Archive - Originally posted on "The Horse's Mouth" - 2011-04-21 06:05:56 - Graham Ellis

If you're wanting to process every member of an array, you've a choice ... you can write a loop to step through the key of each member, you can write a loop to step through each member itself, or you can call a method which operates on the array as a whole (i.e. the loop is hidden within a method. As I've been teaching a Ruby course this week, I'll give you examples in Ruby.

• Using a loop through the indexes:

  for posn in 0...places.length
    puts "Have a break in #{places[posn]}"
  end


• Using a loop through the values:

  for place in places
    puts "Go to #{place} for a few days"
  end


• Using a builtin iterator / enumerator method:

  puts places.collect {|place| "Sand and sea in #{place}"}

What are the advantages and disadvantages?

Looping through the indexes is always available (in any language). The syntax is longer / it's more complex to write, but it's very flexible. If you need to make use of the key within the loop (and not just the value), this will be the one that you want. And for an ordered list if you want to look back to the previous item, or forward to the next one, then you'll want to use this.

It's shorter and neater code to loop through the values if you don't care about the position number within the array

And it's going to be faster to use a built-in iterator or enumerator such as collect or map. The loop is still there, but it's hidden within the language implementation itself so it should run much faster as well as being even shorter code.

Complete sample program - and sample output too - [here].

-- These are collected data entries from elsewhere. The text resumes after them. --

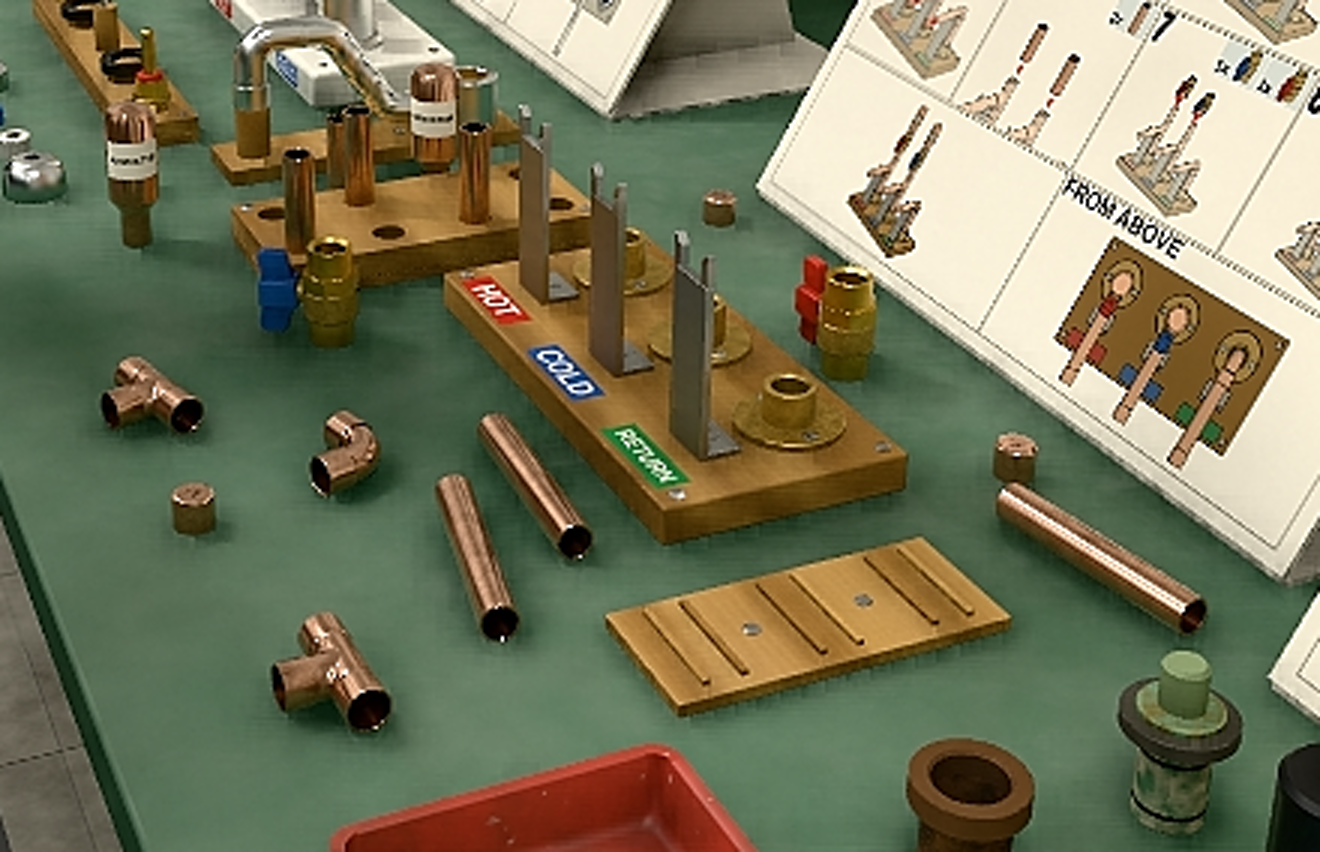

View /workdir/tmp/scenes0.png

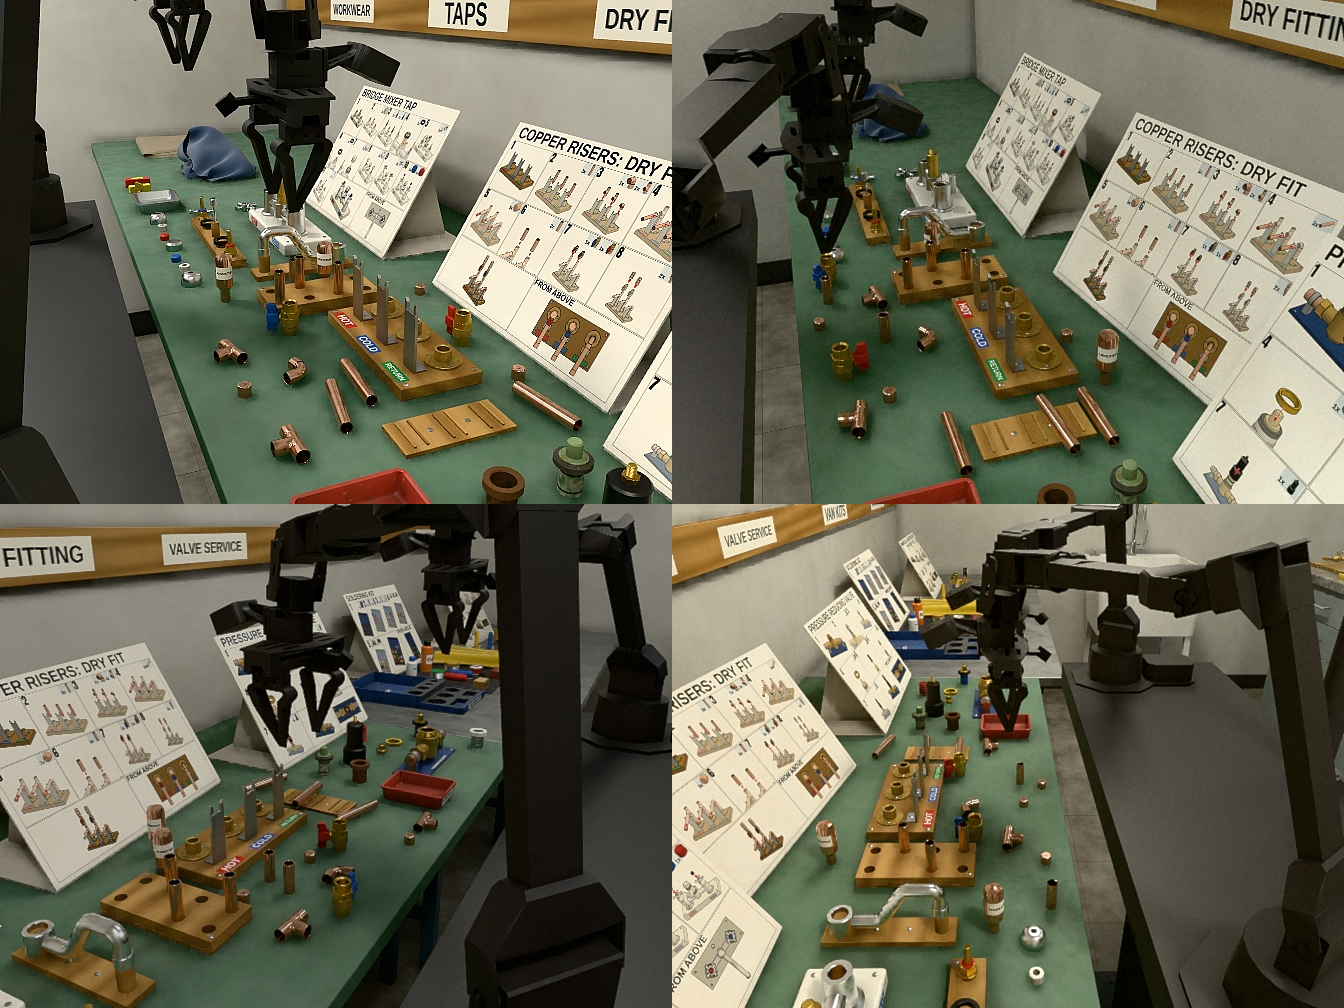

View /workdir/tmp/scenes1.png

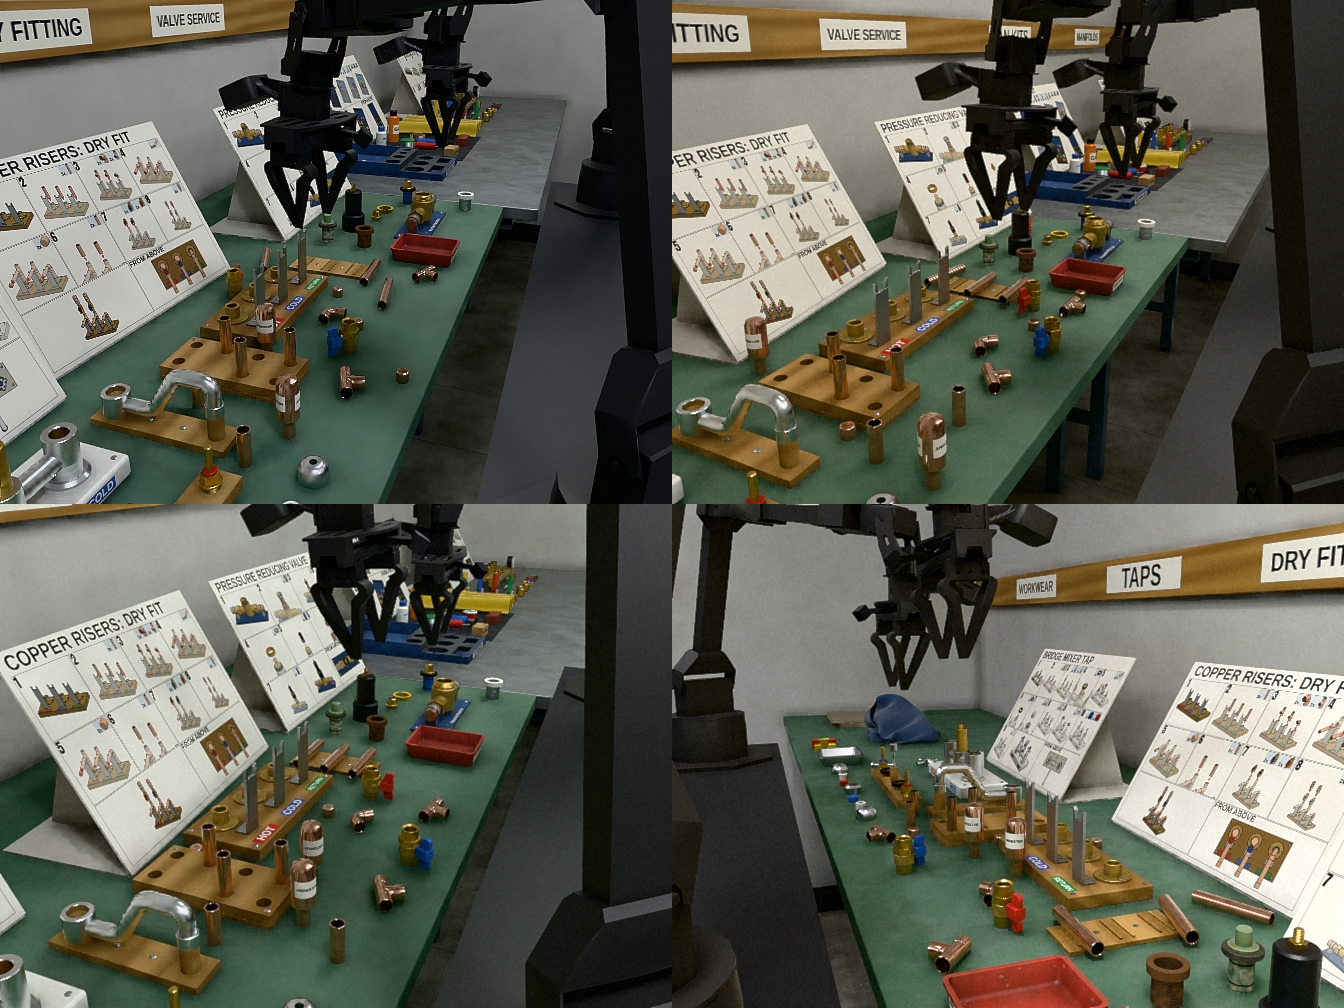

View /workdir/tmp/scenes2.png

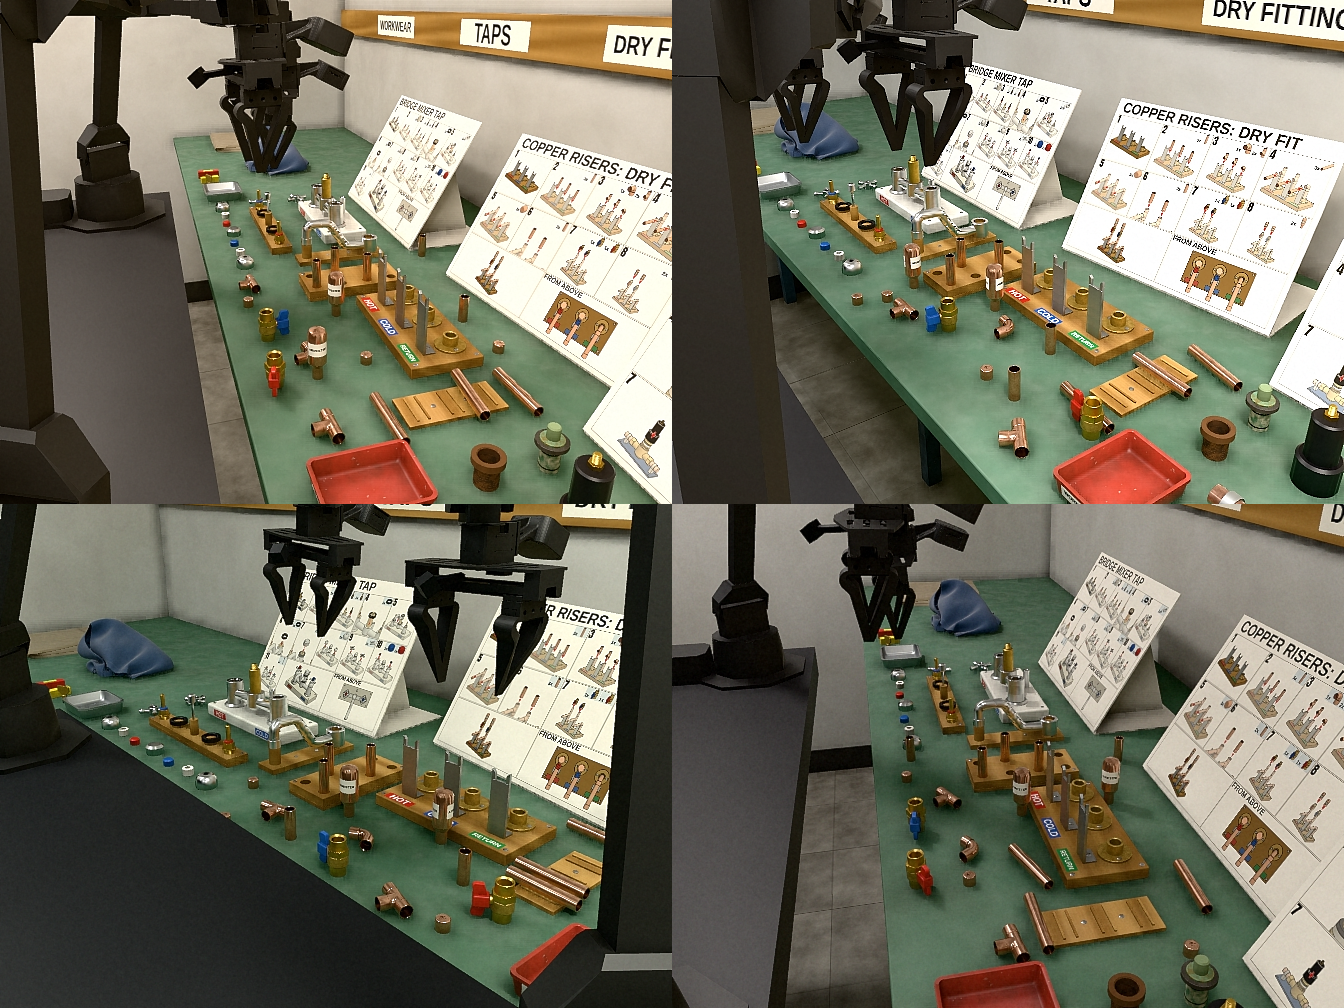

The same source code example shows array sorting in Ruby - both in a default form:

  places.sort!

and with a sort block specified, where you tell Ruby how to decide which of two elements comes first by passing it a comparator block:

  places.sort! {|left,right| left.length <=> right.length}

In both of these examples, I've used sort! rather than sort in order to alter the incoming array in situ - I didn't want a new, fresh copy as the original order was something I had no further use for. In the first half of the example, I could have used collect! rather than collect in order to modify the example in place, rather than create a fresh array.